Background: Although cardiovascular rehabilitation (CR) is well accepted in general, CR-attendance and delivery still considerably vary between the European countries. Moreover, clinical and prognostic effects of CR are not well established for a variety of cardiovascular diseases. Methods: The guidelines address all aspects of CR including indications, contents and delivery. By processing the guidelines, every step was externally supervised and moderated by independent members of the “Association of the Scientific Medical Societies in Germany” (AWMF). Four meta-analyses were performed to evaluate the prognostic effect of CR after acute coronary syndrome (ACS), after coronary bypass grafting (CABG), in patients with severe chronic systolic heart failure (HFrEF), and to define the effect of psychological interventions during CR. All other indications for CR-delivery were based on a predefined semi-structured literature search and recommendations were established by a formal consenting process including all medical societies involved in guideline generation. Results: Multidisciplinary CR is associated with a significant reduction in all-cause mortality in patients after ACS and after CABG, whereas HFrEF-patients (left ventricular ejection fraction <40%) especially benefit in terms of exercise capacity and health-related quality of life. Patients with other cardiovascular diseases also benefit from CR-participation, but the scientific evidence is less clear.

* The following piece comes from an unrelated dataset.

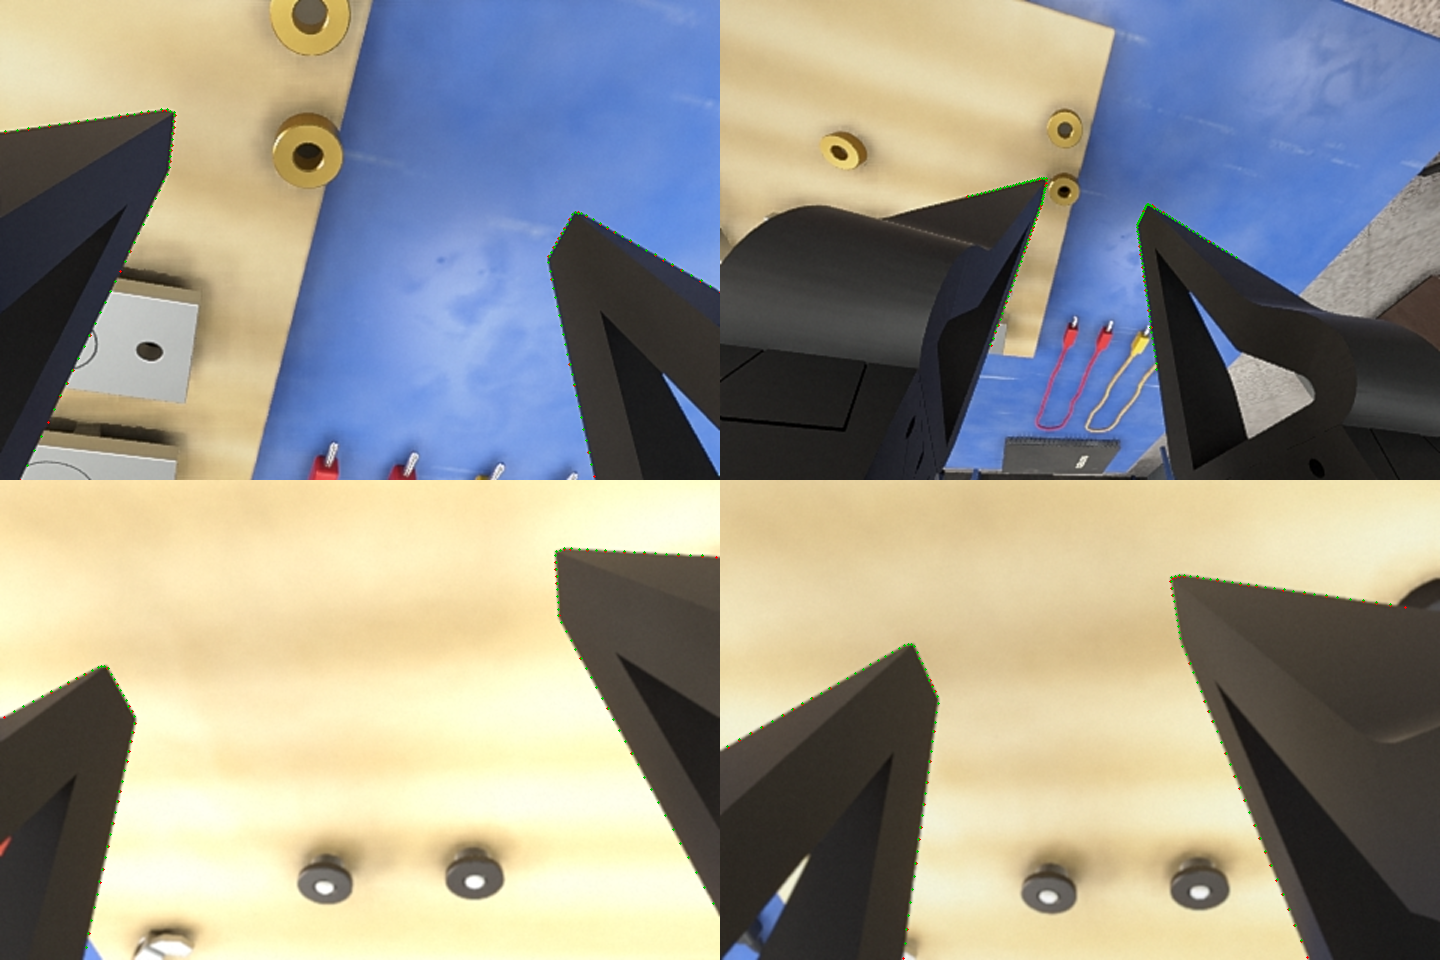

There is increasing evidence that the beneficial effect of CR strongly depends on “treatment intensity” including medical supervision, treatment of cardiovascular risk factors, information and education, and a minimum of individually adapted exercise volume. Additional psychologic interventions should be performed on the basis of individual needs. Conclusions: These guidelines reinforce the substantial benefit of CR in specific clinical indications, but also describe remaining deficits in CR-delivery in clinical practice as well as in CR-science with respect to methodology and presentation.

Highlights

  • Cardiovascular diseases (CVD) represent the leading cause of premature death and disability in Europe and other countries all over the world

  • The available data from various sources to mirror cardiac rehabilitation (CR)-delivery in clinical practice in German speaking countries are incomplete. These data allow the following conclusions: Patients with coronary artery disease represent the vast majority of patients participating in cardiovascular rehabilitation followed by patients after heart valve repair

  • After acute coronary syndrome (STEMI, NSTEMI or unstable angina pectoris) patients are recommended to participate in cardiac rehabilitation (CR)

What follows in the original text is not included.